Following this, they directly tested the consequences of daily THC plus spontaneous withdrawal. They saw chronic THC induced anhedonia and anxiogenic like behaviors that persisted through withdrawal. In the NAc, THC increased D1-D2 heteromer expression and BDNF/TrkB activity, and these changes were accompanied by increased dynorphin expression and KOR. Also, disruption of the D1-D2 heteromer reversed both the behavioral changes and the dynorphin/KOR neuroadaptations. So you have this really direct loop: THC -> increased D1-D2 heteromer -> increased dynorphin -> increased KOR activation -> anhedonia and anxiety.

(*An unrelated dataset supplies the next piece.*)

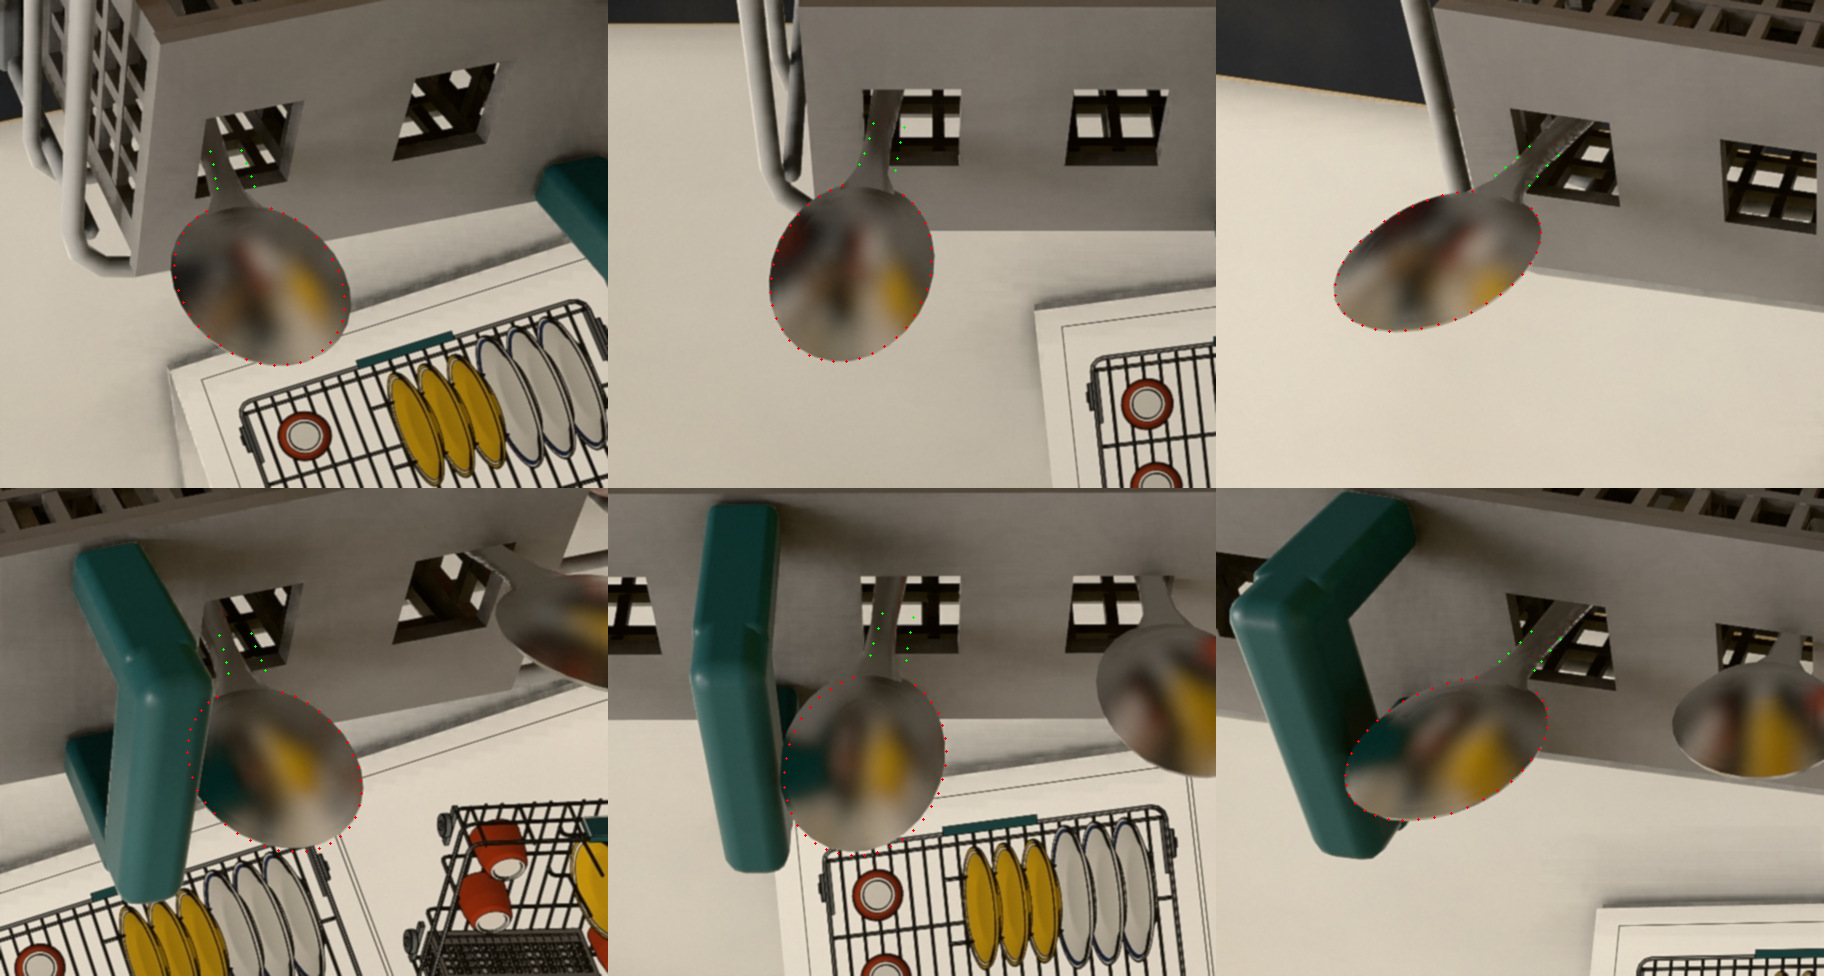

So integrating all of this with the model I’ve been discussing, you get a compounding set of anti-reward adaptations from chronic THC use in NAc D1-D2-DYN/ENK MSNs that map really well onto the KOR-p38-Cdk5/Thr75-BDNF framework. So during THC withdrawal you have a circuit locked into high dynorphin/KOR tone, elevated Thr75-DARPP-32, suppressed D1R/PKA/ERK signaling, and constrained BDNF output, all reinforcing each other to maintain anhedonia and anxiety. KOR antagonism seems extremely well suited for this because it targets the overlap between these adaptations. You would simultaneously:
- Relieve dynorphin mediated DA inhibition at terminals
- Prevent continued KOR-p38 driven Cdk5/Thr75 loading in the MSNs
- Lift the BDNF restriction
And allow the heteromers Ca2+/CaMKII/BDNF arm to emerge as adaptive plasticity. And this benefit would scale with heteromer density, the depth of the Thr75 change, and the duration of dynorphin/KOR engagement. So it seems like heavy long term THC users would stand to benefit the most from antagonism, especially when trying to quit.
TLDR: Chronic THC use and withdrawal drive a D1–D2 heteromer–dynorphin/KOR–Cdk5/Thr75‑DARPP‑32 anti‑reward state in NAc that causes anhedonia and anxiety, especially in heavy users. KOR antagonism is well suited here because it can restore DA release, relieve the Cdk5/Thr75 PKA brake, and lift BDNF repression, allowing the D1–D2 heteromer’s Ca²⁺/CaMKII/BDNF arm to support adaptive plasticity instead of persistent dysphoria.